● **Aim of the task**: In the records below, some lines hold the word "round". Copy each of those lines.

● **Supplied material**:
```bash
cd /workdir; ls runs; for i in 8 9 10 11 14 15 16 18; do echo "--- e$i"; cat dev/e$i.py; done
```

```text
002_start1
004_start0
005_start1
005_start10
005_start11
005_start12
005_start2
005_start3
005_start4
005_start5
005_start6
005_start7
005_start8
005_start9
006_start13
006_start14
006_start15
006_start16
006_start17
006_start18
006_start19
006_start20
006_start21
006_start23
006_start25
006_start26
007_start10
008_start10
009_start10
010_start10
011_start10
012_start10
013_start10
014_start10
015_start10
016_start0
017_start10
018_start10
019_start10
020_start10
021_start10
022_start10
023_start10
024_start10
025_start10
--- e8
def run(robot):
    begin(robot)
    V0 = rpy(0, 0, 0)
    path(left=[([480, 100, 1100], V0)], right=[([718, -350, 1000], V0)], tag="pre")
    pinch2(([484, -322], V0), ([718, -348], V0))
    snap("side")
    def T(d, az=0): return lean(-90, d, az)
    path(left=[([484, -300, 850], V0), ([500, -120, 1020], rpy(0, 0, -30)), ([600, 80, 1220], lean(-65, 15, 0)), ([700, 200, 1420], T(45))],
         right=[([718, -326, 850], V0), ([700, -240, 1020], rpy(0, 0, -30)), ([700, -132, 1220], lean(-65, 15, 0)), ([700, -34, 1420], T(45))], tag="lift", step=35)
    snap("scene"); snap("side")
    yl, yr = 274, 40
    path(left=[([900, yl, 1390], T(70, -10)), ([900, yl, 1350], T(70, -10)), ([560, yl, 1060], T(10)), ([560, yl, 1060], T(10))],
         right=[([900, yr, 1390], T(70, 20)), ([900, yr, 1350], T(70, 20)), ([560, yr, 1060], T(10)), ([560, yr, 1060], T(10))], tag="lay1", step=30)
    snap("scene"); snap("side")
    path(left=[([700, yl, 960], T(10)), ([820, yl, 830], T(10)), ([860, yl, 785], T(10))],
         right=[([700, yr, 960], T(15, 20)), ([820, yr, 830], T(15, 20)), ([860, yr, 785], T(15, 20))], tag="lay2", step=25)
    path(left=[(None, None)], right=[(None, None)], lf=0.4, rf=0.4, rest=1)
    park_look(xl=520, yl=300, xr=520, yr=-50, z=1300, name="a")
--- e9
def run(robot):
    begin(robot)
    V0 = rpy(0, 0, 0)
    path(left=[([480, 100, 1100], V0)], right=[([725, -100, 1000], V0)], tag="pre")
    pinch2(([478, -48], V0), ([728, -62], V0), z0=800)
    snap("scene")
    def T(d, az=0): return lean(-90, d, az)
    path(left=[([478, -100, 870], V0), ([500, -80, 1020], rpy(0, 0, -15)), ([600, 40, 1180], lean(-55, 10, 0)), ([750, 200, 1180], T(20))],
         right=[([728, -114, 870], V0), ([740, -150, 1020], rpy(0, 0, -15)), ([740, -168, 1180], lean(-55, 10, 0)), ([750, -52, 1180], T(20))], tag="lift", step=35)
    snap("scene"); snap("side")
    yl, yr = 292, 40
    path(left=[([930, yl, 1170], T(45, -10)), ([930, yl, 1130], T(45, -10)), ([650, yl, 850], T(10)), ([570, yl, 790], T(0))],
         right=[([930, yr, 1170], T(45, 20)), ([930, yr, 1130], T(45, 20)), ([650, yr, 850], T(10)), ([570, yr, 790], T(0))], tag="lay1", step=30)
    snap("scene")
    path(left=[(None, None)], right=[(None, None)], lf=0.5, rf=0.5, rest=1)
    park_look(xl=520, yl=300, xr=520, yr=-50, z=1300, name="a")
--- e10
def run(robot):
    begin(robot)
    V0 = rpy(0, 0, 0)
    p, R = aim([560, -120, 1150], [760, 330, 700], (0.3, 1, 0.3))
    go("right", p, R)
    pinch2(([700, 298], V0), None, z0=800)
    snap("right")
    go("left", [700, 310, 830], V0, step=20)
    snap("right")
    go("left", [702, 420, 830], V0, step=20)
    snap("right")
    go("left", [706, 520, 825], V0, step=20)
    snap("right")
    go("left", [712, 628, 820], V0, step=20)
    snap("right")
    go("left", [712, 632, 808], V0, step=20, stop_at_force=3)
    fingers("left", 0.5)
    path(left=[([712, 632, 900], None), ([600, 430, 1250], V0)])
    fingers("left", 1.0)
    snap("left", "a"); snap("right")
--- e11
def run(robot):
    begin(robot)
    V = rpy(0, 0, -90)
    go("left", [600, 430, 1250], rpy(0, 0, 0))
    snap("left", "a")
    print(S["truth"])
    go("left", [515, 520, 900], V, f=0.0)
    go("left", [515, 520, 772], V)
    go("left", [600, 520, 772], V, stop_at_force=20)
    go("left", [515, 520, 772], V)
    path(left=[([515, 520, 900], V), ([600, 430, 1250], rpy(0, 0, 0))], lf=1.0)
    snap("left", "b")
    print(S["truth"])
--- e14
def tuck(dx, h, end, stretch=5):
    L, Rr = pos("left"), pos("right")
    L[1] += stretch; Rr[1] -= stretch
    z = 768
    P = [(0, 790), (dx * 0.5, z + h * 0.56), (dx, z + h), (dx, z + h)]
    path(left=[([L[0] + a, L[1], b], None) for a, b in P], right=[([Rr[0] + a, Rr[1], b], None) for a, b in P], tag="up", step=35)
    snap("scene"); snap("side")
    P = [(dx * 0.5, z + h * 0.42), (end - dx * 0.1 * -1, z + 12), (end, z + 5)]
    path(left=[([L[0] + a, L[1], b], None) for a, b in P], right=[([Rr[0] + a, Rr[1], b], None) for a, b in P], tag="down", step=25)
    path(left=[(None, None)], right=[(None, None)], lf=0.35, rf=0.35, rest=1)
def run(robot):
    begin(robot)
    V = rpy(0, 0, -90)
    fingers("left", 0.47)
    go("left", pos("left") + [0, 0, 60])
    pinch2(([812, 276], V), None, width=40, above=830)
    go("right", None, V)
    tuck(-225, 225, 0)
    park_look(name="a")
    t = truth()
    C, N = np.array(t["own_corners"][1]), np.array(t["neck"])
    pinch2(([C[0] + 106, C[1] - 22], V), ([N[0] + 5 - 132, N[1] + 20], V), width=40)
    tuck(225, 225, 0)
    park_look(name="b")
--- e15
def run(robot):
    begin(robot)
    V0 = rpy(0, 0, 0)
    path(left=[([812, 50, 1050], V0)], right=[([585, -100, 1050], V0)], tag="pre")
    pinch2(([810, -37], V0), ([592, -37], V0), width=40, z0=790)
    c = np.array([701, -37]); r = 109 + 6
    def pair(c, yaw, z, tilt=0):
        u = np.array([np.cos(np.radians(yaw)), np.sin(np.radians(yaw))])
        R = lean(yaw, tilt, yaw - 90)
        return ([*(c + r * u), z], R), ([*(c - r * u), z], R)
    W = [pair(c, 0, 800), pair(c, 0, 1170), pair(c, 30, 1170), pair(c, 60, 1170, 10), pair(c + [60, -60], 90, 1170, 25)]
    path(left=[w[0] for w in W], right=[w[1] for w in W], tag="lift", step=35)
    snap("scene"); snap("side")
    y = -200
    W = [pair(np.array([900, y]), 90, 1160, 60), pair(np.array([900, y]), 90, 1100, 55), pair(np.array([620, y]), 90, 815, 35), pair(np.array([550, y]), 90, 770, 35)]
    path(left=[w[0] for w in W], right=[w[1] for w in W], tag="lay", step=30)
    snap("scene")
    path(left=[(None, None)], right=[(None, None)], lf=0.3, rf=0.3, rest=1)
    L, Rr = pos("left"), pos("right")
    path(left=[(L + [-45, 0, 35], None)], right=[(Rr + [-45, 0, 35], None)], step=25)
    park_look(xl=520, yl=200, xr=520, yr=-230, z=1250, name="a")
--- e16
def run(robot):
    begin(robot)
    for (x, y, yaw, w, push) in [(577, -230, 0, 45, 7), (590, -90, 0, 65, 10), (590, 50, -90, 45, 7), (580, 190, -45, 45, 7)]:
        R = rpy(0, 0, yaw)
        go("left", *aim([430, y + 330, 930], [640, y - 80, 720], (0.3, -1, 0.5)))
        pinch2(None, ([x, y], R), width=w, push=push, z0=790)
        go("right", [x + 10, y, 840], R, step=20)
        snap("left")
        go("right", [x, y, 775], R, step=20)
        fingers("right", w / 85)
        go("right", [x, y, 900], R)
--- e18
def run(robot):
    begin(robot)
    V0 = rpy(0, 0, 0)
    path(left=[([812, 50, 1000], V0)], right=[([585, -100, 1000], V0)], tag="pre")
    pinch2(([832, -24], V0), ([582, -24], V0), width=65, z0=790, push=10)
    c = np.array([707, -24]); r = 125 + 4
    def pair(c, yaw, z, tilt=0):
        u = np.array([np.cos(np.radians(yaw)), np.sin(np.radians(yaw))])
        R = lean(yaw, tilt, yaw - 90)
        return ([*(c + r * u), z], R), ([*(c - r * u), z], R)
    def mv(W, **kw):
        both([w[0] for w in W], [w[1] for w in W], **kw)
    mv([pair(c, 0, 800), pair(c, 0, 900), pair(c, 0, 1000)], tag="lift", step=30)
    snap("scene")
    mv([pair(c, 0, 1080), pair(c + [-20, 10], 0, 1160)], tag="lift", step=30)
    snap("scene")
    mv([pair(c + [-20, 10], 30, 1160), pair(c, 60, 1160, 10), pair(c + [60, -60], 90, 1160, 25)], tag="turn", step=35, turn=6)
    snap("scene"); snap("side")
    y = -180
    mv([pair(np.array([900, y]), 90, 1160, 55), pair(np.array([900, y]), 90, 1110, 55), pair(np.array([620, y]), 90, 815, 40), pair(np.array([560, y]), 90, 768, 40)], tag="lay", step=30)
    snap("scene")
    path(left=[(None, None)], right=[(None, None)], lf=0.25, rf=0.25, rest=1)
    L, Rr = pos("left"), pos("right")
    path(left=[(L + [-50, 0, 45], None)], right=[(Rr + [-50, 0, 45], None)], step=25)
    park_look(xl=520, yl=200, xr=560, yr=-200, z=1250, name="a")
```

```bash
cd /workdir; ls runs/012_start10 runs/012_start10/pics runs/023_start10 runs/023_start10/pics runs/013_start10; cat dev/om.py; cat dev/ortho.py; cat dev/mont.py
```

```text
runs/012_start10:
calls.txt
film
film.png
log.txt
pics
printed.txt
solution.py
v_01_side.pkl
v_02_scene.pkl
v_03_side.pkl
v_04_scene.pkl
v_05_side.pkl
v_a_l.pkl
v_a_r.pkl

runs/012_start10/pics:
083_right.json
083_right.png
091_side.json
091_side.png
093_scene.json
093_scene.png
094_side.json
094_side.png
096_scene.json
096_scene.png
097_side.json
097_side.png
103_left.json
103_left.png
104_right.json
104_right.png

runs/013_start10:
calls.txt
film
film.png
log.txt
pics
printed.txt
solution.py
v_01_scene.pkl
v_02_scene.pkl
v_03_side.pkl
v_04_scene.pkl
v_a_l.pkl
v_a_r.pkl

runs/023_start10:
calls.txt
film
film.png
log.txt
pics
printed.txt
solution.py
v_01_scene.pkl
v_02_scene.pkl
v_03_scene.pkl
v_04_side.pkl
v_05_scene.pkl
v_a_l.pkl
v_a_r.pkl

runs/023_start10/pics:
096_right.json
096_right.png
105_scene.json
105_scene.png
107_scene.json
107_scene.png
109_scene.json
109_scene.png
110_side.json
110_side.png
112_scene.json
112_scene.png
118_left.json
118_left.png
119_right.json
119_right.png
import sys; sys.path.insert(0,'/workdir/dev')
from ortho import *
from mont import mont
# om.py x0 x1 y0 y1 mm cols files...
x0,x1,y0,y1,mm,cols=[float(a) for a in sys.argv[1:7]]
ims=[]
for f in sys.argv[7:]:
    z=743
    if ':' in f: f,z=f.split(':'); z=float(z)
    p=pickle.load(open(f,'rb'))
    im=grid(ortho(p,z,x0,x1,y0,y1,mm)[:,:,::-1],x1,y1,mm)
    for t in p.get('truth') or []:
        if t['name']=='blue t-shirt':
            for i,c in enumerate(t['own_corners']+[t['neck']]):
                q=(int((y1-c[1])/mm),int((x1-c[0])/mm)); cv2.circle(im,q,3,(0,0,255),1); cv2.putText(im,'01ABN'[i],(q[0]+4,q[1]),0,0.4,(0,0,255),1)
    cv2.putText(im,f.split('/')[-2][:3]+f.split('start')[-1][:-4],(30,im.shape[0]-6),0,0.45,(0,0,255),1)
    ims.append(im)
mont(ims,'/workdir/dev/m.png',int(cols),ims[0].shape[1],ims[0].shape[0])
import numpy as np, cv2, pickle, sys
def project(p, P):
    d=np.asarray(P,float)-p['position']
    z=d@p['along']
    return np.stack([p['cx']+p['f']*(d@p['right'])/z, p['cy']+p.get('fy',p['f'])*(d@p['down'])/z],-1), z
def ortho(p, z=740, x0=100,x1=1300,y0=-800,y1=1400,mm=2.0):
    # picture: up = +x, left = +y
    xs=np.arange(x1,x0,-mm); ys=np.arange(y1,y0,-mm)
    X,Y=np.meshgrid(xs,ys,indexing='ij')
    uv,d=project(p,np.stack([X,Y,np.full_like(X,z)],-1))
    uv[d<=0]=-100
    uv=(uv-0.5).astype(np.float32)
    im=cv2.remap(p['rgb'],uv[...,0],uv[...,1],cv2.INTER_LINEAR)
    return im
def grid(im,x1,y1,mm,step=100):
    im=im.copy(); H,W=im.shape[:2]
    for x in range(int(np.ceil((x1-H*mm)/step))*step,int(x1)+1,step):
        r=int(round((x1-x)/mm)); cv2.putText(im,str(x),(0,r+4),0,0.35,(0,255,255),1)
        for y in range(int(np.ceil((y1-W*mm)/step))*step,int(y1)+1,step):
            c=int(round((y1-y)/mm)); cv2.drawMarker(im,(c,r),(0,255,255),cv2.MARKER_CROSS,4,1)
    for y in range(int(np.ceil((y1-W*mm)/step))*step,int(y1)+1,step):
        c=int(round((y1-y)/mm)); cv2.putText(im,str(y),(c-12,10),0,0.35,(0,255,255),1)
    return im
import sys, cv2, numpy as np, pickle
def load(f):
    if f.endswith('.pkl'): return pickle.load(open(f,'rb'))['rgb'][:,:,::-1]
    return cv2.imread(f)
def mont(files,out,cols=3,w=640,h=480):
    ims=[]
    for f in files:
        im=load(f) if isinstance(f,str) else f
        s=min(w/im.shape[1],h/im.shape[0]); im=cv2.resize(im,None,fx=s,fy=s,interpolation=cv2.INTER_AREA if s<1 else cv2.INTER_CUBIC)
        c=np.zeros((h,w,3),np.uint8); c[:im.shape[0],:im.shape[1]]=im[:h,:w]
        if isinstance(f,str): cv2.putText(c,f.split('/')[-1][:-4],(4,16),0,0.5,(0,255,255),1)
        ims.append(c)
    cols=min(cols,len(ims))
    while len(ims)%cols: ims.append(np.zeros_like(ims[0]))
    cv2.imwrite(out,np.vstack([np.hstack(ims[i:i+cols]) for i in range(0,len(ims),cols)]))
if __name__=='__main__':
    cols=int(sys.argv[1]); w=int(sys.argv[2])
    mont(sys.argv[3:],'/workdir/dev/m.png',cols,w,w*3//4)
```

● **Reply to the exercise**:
        r=int(round((x1-x)/mm)); cv2.putText(im,str(x),(0,r+4),0,0.35,(0,255,255),1)
            c=int(round((y1-y)/mm)); cv2.drawMarker(im,(c,r),(0,255,255),cv2.MARKER_CROSS,4,1)
        c=int(round((y1-y)/mm)); cv2.putText(im,str(y),(c-12,10),0,0.35,(0,255,255),1)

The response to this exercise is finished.